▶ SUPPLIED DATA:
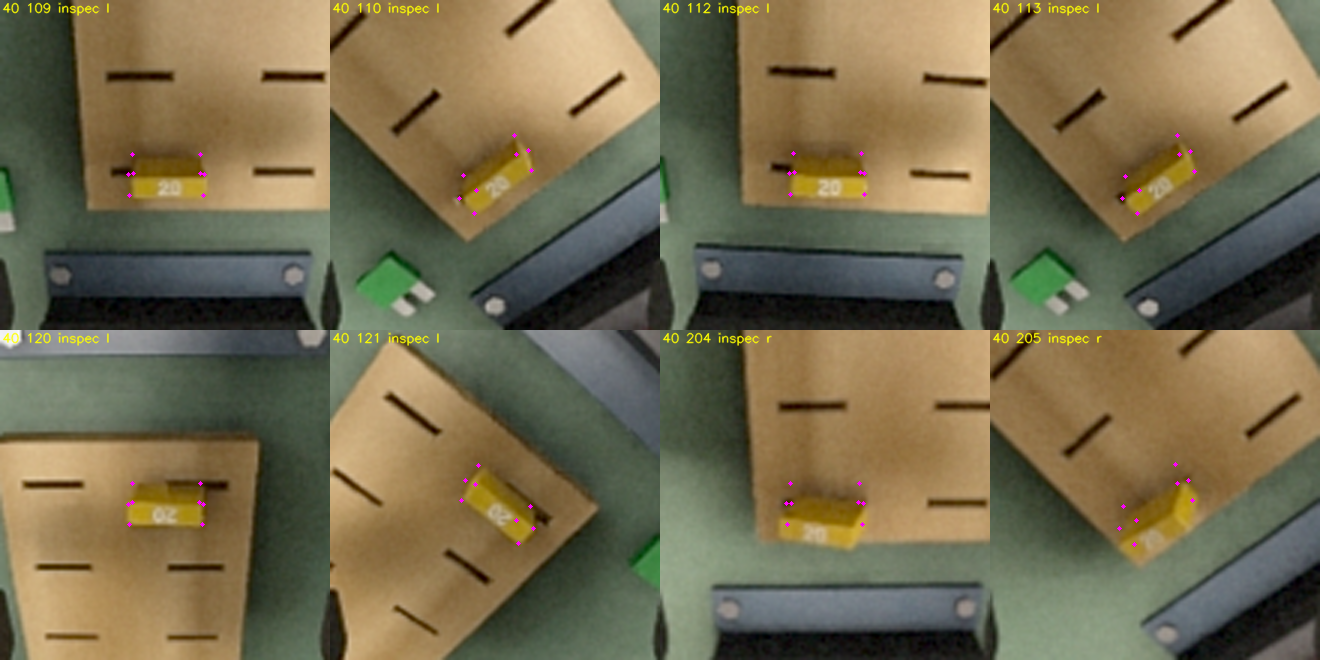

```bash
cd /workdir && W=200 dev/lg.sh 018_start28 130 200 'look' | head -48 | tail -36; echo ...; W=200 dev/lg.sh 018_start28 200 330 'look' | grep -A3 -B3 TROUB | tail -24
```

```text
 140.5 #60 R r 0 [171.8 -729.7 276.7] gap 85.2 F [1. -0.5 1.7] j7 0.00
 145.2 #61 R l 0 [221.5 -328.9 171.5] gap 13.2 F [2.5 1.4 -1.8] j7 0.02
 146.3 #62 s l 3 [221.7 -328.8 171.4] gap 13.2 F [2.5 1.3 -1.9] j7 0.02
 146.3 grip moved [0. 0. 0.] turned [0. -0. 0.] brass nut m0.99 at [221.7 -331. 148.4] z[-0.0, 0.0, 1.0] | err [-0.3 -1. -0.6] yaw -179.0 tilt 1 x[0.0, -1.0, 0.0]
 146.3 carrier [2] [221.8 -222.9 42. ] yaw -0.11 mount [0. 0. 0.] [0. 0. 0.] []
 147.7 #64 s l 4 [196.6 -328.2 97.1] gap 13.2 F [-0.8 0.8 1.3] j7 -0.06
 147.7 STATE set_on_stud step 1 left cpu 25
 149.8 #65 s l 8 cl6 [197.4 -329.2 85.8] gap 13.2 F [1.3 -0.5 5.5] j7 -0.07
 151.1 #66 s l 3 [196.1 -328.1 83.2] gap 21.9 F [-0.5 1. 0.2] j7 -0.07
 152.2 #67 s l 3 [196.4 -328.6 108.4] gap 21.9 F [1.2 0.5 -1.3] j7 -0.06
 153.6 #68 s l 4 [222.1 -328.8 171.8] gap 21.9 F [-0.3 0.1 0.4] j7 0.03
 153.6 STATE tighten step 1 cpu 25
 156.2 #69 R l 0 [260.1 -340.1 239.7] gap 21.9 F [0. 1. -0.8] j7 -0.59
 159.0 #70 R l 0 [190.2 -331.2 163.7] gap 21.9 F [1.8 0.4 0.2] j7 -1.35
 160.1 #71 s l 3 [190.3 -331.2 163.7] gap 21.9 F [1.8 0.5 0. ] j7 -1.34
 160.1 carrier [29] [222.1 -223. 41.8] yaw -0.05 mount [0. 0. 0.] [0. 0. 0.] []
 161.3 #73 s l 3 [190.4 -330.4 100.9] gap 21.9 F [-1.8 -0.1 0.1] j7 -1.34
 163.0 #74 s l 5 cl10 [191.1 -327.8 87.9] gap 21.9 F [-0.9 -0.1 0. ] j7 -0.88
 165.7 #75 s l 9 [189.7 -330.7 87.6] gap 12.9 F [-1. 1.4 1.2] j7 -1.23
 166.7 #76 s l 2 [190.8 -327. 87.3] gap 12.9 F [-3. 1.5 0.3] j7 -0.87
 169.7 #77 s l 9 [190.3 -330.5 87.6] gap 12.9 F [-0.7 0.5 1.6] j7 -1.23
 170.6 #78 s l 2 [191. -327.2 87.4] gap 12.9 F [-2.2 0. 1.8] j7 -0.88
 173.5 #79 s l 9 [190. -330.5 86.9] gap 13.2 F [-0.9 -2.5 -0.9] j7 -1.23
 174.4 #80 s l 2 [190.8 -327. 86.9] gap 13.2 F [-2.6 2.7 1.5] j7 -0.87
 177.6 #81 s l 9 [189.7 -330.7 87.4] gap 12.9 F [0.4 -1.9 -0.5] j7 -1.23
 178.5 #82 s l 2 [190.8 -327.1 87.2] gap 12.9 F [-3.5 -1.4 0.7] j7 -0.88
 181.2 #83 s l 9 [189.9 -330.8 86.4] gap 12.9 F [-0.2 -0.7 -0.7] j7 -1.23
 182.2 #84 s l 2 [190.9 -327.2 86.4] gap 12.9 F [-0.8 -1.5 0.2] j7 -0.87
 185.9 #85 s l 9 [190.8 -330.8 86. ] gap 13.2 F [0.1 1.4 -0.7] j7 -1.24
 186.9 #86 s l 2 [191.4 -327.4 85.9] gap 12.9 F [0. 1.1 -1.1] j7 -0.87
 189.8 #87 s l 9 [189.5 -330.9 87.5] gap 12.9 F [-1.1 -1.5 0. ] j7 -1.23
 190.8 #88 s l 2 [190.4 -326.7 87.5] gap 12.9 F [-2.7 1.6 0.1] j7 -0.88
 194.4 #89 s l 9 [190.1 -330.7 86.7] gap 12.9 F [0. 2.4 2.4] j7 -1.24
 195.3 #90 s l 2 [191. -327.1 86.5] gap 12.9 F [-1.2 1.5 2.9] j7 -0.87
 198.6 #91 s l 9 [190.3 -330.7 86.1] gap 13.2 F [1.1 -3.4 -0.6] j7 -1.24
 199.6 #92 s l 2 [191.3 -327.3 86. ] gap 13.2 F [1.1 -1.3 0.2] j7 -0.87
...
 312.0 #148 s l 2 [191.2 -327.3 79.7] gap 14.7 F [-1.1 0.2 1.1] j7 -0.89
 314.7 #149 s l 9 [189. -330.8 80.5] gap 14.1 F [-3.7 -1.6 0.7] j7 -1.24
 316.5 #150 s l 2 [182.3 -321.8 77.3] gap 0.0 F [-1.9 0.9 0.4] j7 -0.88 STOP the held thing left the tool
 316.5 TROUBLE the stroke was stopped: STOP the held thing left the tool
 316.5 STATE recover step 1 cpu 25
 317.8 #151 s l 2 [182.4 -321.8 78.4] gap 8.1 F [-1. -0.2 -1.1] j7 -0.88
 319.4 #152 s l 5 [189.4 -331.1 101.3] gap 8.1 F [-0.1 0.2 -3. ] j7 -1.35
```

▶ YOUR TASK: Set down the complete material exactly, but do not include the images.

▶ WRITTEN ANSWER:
```bash
cd /workdir && W=200 dev/lg.sh 018_start28 130 200 'look' | head -48 | tail -36; echo ...; W=200 dev/lg.sh 018_start28 200 330 'look' | grep -A3 -B3 TROUB | tail -24
```

```text
 140.5 #60 R r 0 [171.8 -729.7 276.7] gap 85.2 F [1. -0.5 1.7] j7 0.00
 145.2 #61 R l 0 [221.5 -328.9 171.5] gap 13.2 F [2.5 1.4 -1.8] j7 0.02
 146.3 #62 s l 3 [221.7 -328.8 171.4] gap 13.2 F [2.5 1.3 -1.9] j7 0.02
 146.3 grip moved [0. 0. 0.] turned [0. -0. 0.] brass nut m0.99 at [221.7 -331. 148.4] z[-0.0, 0.0, 1.0] | err [-0.3 -1. -0.6] yaw -179.0 tilt 1 x[0.0, -1.0, 0.0]
 146.3 carrier [2] [221.8 -222.9 42. ] yaw -0.11 mount [0. 0. 0.] [0. 0. 0.] []
 147.7 #64 s l 4 [196.6 -328.2 97.1] gap 13.2 F [-0.8 0.8 1.3] j7 -0.06
 147.7 STATE set_on_stud step 1 left cpu 25
 149.8 #65 s l 8 cl6 [197.4 -329.2 85.8] gap 13.2 F [1.3 -0.5 5.5] j7 -0.07
 151.1 #66 s l 3 [196.1 -328.1 83.2] gap 21.9 F [-0.5 1. 0.2] j7 -0.07
 152.2 #67 s l 3 [196.4 -328.6 108.4] gap 21.9 F [1.2 0.5 -1.3] j7 -0.06
 153.6 #68 s l 4 [222.1 -328.8 171.8] gap 21.9 F [-0.3 0.1 0.4] j7 0.03
 153.6 STATE tighten step 1 cpu 25
 156.2 #69 R l 0 [260.1 -340.1 239.7] gap 21.9 F [0. 1. -0.8] j7 -0.59
 159.0 #70 R l 0 [190.2 -331.2 163.7] gap 21.9 F [1.8 0.4 0.2] j7 -1.35
 160.1 #71 s l 3 [190.3 -331.2 163.7] gap 21.9 F [1.8 0.5 0. ] j7 -1.34
 160.1 carrier [29] [222.1 -223. 41.8] yaw -0.05 mount [0. 0. 0.] [0. 0. 0.] []
 161.3 #73 s l 3 [190.4 -330.4 100.9] gap 21.9 F [-1.8 -0.1 0.1] j7 -1.34
 163.0 #74 s l 5 cl10 [191.1 -327.8 87.9] gap 21.9 F [-0.9 -0.1 0. ] j7 -0.88
 165.7 #75 s l 9 [189.7 -330.7 87.6] gap 12.9 F [-1. 1.4 1.2] j7 -1.23
 166.7 #76 s l 2 [190.8 -327. 87.3] gap 12.9 F [-3. 1.5 0.3] j7 -0.87
 169.7 #77 s l 9 [190.3 -330.5 87.6] gap 12.9 F [-0.7 0.5 1.6] j7 -1.23
 170.6 #78 s l 2 [191. -327.2 87.4] gap 12.9 F [-2.2 0. 1.8] j7 -0.88
 173.5 #79 s l 9 [190. -330.5 86.9] gap 13.2 F [-0.9 -2.5 -0.9] j7 -1.23
 174.4 #80 s l 2 [190.8 -327. 86.9] gap 13.2 F [-2.6 2.7 1.5] j7 -0.87
 177.6 #81 s l 9 [189.7 -330.7 87.4] gap 12.9 F [0.4 -1.9 -0.5] j7 -1.23
 178.5 #82 s l 2 [190.8 -327.1 87.2] gap 12.9 F [-3.5 -1.4 0.7] j7 -0.88
 181.2 #83 s l 9 [189.9 -330.8 86.4] gap 12.9 F [-0.2 -0.7 -0.7] j7 -1.23
 182.2 #84 s l 2 [190.9 -327.2 86.4] gap 12.9 F [-0.8 -1.5 0.2] j7 -0.87
 185.9 #85 s l 9 [190.8 -330.8 86. ] gap 13.2 F [0.1 1.4 -0.7] j7 -1.24
 186.9 #86 s l 2 [191.4 -327.4 85.9] gap 12.9 F [0. 1.1 -1.1] j7 -0.87
 189.8 #87 s l 9 [189.5 -330.9 87.5] gap 12.9 F [-1.1 -1.5 0. ] j7 -1.23
 190.8 #88 s l 2 [190.4 -326.7 87.5] gap 12.9 F [-2.7 1.6 0.1] j7 -0.88
 194.4 #89 s l 9 [190.1 -330.7 86.7] gap 12.9 F [0. 2.4 2.4] j7 -1.24
 195.3 #90 s l 2 [191. -327.1 86.5] gap 12.9 F [-1.2 1.5 2.9] j7 -0.87
 198.6 #91 s l 9 [190.3 -330.7 86.1] gap 13.2 F [1.1 -3.4 -0.6] j7 -1.24
 199.6 #92 s l 2 [191.3 -327.3 86. ] gap 13.2 F [1.1 -1.3 0.2] j7 -0.87
...
 312.0 #148 s l 2 [191.2 -327.3 79.7] gap 14.7 F [-1.1 0.2 1.1] j7 -0.89
 314.7 #149 s l 9 [189. -330.8 80.5] gap 14.1 F [-3.7 -1.6 0.7] j7 -1.24
 316.5 #150 s l 2 [182.3 -321.8 77.3] gap 0.0 F [-1.9 0.9 0.4] j7 -0.88 STOP the held thing left the tool
 316.5 TROUBLE the stroke was stopped: STOP the held thing left the tool
 316.5 STATE recover step 1 cpu 25
 317.8 #151 s l 2 [182.4 -321.8 78.4] gap 8.1 F [-1. -0.2 -1.1] j7 -0.88
 319.4 #152 s l 5 [189.4 -331.1 101.3] gap 8.1 F [-0.1 0.2 -3. ] j7 -1.35
```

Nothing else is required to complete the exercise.